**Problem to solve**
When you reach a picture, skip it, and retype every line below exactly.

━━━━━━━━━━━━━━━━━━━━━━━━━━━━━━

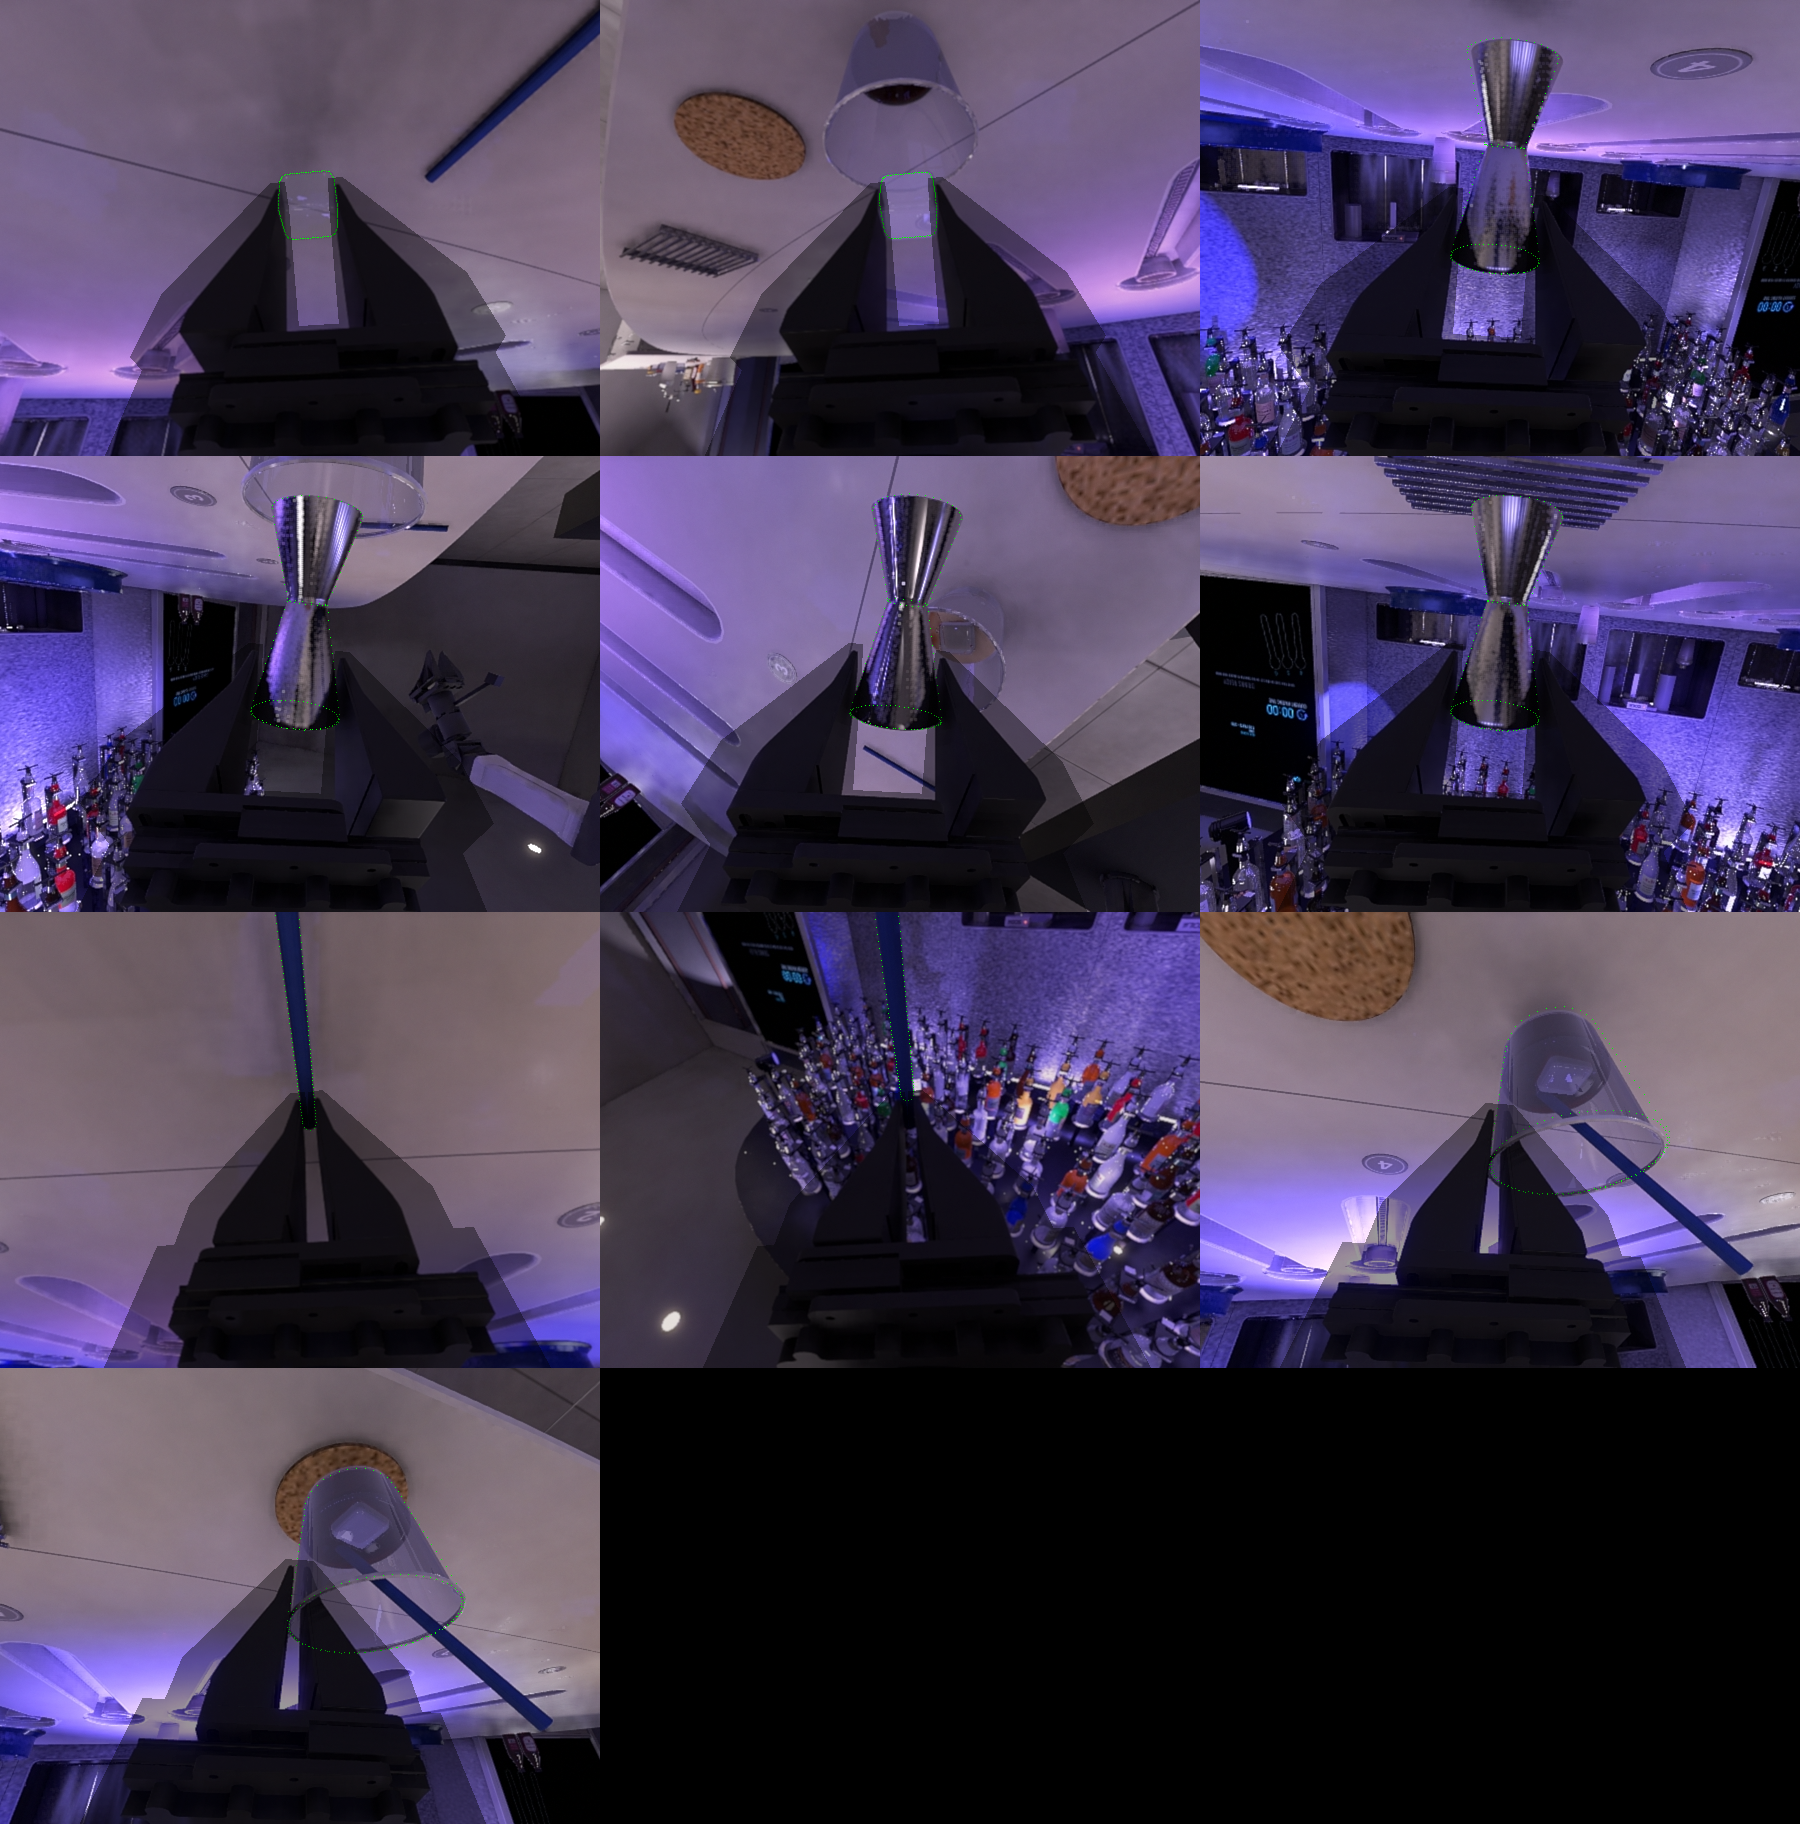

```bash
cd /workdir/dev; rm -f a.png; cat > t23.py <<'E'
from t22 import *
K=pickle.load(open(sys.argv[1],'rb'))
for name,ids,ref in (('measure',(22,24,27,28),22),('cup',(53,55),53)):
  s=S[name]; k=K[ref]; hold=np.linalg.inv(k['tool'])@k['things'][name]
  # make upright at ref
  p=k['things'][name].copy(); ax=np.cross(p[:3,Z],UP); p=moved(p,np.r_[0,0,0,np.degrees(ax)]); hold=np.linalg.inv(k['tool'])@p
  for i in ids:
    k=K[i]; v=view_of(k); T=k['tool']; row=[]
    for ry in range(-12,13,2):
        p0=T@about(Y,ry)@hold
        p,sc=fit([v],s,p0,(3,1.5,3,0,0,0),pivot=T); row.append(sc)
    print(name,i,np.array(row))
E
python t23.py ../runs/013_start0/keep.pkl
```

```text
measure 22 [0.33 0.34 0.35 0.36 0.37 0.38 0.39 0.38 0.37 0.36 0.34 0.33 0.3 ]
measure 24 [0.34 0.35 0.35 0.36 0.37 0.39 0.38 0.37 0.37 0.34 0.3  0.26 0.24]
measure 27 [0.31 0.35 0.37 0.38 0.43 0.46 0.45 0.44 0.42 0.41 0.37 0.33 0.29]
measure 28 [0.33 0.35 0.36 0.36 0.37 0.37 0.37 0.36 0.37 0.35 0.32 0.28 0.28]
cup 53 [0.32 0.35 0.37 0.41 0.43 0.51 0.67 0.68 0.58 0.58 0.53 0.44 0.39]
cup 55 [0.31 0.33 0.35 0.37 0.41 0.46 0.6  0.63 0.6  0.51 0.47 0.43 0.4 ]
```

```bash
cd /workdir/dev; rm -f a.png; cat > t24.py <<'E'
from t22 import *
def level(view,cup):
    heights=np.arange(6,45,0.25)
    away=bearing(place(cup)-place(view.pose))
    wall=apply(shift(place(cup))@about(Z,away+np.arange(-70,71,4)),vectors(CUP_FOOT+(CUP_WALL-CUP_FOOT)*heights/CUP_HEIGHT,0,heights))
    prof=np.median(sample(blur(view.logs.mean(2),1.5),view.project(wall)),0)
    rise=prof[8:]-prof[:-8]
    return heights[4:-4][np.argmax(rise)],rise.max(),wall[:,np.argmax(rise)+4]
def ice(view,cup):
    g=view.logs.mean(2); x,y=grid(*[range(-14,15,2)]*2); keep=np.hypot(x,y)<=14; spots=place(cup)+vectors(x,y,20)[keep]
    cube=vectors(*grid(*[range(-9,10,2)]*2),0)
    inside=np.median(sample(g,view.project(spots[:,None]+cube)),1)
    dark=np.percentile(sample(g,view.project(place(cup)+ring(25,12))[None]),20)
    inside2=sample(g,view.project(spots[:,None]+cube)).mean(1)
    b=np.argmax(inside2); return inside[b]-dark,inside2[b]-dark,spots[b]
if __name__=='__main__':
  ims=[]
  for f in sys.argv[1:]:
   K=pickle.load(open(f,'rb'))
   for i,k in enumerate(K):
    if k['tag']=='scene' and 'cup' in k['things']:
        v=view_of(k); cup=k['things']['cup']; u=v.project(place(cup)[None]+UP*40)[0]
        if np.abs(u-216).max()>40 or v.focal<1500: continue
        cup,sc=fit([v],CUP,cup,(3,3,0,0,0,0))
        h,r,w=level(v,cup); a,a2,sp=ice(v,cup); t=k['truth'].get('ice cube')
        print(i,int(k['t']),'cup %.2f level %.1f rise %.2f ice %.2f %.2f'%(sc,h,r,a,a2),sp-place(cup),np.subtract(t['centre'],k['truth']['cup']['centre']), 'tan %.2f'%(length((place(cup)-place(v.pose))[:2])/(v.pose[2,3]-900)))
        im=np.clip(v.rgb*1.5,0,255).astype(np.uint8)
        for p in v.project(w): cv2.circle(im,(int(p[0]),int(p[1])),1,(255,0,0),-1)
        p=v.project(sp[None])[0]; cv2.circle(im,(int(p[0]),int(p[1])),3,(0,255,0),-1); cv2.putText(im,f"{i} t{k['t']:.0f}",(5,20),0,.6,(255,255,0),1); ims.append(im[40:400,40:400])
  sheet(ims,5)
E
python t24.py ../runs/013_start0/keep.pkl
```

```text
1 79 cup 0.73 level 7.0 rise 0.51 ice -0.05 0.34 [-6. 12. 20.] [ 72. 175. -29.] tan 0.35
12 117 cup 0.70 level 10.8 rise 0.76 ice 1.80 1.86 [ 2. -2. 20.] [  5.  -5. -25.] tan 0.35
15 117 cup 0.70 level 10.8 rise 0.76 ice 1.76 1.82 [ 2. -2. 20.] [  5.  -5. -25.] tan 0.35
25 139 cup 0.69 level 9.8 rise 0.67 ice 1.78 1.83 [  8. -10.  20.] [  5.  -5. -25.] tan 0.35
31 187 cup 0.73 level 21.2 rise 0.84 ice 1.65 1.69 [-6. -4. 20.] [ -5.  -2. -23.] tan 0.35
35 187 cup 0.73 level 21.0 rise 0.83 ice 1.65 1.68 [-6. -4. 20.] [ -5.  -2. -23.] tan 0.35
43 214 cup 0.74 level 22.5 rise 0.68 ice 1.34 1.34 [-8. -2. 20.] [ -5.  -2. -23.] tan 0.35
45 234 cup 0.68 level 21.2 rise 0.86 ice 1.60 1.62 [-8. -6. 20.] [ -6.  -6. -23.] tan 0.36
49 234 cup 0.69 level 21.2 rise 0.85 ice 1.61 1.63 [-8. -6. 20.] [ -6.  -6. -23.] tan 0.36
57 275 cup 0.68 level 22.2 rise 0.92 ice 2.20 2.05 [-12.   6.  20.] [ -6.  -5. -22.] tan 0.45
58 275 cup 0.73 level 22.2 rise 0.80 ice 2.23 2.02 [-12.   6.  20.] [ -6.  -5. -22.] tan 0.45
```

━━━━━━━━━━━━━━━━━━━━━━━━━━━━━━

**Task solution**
```bash
cd /workdir/dev; rm -f a.png; cat > t23.py <<'E'
from t22 import *
K=pickle.load(open(sys.argv[1],'rb'))
for name,ids,ref in (('measure',(22,24,27,28),22),('cup',(53,55),53)):
  s=S[name]; k=K[ref]; hold=np.linalg.inv(k['tool'])@k['things'][name]
  # make upright at ref
  p=k['things'][name].copy(); ax=np.cross(p[:3,Z],UP); p=moved(p,np.r_[0,0,0,np.degrees(ax)]); hold=np.linalg.inv(k['tool'])@p
  for i in ids:
    k=K[i]; v=view_of(k); T=k['tool']; row=[]
    for ry in range(-12,13,2):
        p0=T@about(Y,ry)@hold
        p,sc=fit([v],s,p0,(3,1.5,3,0,0,0),pivot=T); row.append(sc)
    print(name,i,np.array(row))
E
python t23.py ../runs/013_start0/keep.pkl
```

```text
measure 22 [0.33 0.34 0.35 0.36 0.37 0.38 0.39 0.38 0.37 0.36 0.34 0.33 0.3 ]
measure 24 [0.34 0.35 0.35 0.36 0.37 0.39 0.38 0.37 0.37 0.34 0.3  0.26 0.24]
measure 27 [0.31 0.35 0.37 0.38 0.43 0.46 0.45 0.44 0.42 0.41 0.37 0.33 0.29]
measure 28 [0.33 0.35 0.36 0.36 0.37 0.37 0.37 0.36 0.37 0.35 0.32 0.28 0.28]
cup 53 [0.32 0.35 0.37 0.41 0.43 0.51 0.67 0.68 0.58 0.58 0.53 0.44 0.39]
cup 55 [0.31 0.33 0.35 0.37 0.41 0.46 0.6  0.63 0.6  0.51 0.47 0.43 0.4 ]
```

```bash
cd /workdir/dev; rm -f a.png; cat > t24.py <<'E'
from t22 import *
def level(view,cup):
    heights=np.arange(6,45,0.25)
    away=bearing(place(cup)-place(view.pose))
    wall=apply(shift(place(cup))@about(Z,away+np.arange(-70,71,4)),vectors(CUP_FOOT+(CUP_WALL-CUP_FOOT)*heights/CUP_HEIGHT,0,heights))
    prof=np.median(sample(blur(view.logs.mean(2),1.5),view.project(wall)),0)
    rise=prof[8:]-prof[:-8]
    return heights[4:-4][np.argmax(rise)],rise.max(),wall[:,np.argmax(rise)+4]
def ice(view,cup):
    g=view.logs.mean(2); x,y=grid(*[range(-14,15,2)]*2); keep=np.hypot(x,y)<=14; spots=place(cup)+vectors(x,y,20)[keep]
    cube=vectors(*grid(*[range(-9,10,2)]*2),0)
    inside=np.median(sample(g,view.project(spots[:,None]+cube)),1)
    dark=np.percentile(sample(g,view.project(place(cup)+ring(25,12))[None]),20)
    inside2=sample(g,view.project(spots[:,None]+cube)).mean(1)
    b=np.argmax(inside2); return inside[b]-dark,inside2[b]-dark,spots[b]
if __name__=='__main__':
  ims=[]
  for f in sys.argv[1:]:
   K=pickle.load(open(f,'rb'))
   for i,k in enumerate(K):
    if k['tag']=='scene' and 'cup' in k['things']:
        v=view_of(k); cup=k['things']['cup']; u=v.project(place(cup)[None]+UP*40)[0]
        if np.abs(u-216).max()>40 or v.focal<1500: continue
        cup,sc=fit([v],CUP,cup,(3,3,0,0,0,0))
        h,r,w=level(v,cup); a,a2,sp=ice(v,cup); t=k['truth'].get('ice cube')
        print(i,int(k['t']),'cup %.2f level %.1f rise %.2f ice %.2f %.2f'%(sc,h,r,a,a2),sp-place(cup),np.subtract(t['centre'],k['truth']['cup']['centre']), 'tan %.2f'%(length((place(cup)-place(v.pose))[:2])/(v.pose[2,3]-900)))
        im=np.clip(v.rgb*1.5,0,255).astype(np.uint8)
        for p in v.project(w): cv2.circle(im,(int(p[0]),int(p[1])),1,(255,0,0),-1)
        p=v.project(sp[None])[0]; cv2.circle(im,(int(p[0]),int(p[1])),3,(0,255,0),-1); cv2.putText(im,f"{i} t{k['t']:.0f}",(5,20),0,.6,(255,255,0),1); ims.append(im[40:400,40:400])
  sheet(ims,5)
E
python t24.py ../runs/013_start0/keep.pkl
```

```text
1 79 cup 0.73 level 7.0 rise 0.51 ice -0.05 0.34 [-6. 12. 20.] [ 72. 175. -29.] tan 0.35
12 117 cup 0.70 level 10.8 rise 0.76 ice 1.80 1.86 [ 2. -2. 20.] [  5.  -5. -25.] tan 0.35
15 117 cup 0.70 level 10.8 rise 0.76 ice 1.76 1.82 [ 2. -2. 20.] [  5.  -5. -25.] tan 0.35
25 139 cup 0.69 level 9.8 rise 0.67 ice 1.78 1.83 [  8. -10.  20.] [  5.  -5. -25.] tan 0.35
31 187 cup 0.73 level 21.2 rise 0.84 ice 1.65 1.69 [-6. -4. 20.] [ -5.  -2. -23.] tan 0.35
35 187 cup 0.73 level 21.0 rise 0.83 ice 1.65 1.68 [-6. -4. 20.] [ -5.  -2. -23.] tan 0.35
43 214 cup 0.74 level 22.5 rise 0.68 ice 1.34 1.34 [-8. -2. 20.] [ -5.  -2. -23.] tan 0.35
45 234 cup 0.68 level 21.2 rise 0.86 ice 1.60 1.62 [-8. -6. 20.] [ -6.  -6. -23.] tan 0.36
49 234 cup 0.69 level 21.2 rise 0.85 ice 1.61 1.63 [-8. -6. 20.] [ -6.  -6. -23.] tan 0.36
57 275 cup 0.68 level 22.2 rise 0.92 ice 2.20 2.05 [-12.   6.  20.] [ -6.  -5. -22.] tan 0.45
58 275 cup 0.73 level 22.2 rise 0.80 ice 2.23 2.02 [-12.   6.  20.] [ -6.  -5. -22.] tan 0.45
```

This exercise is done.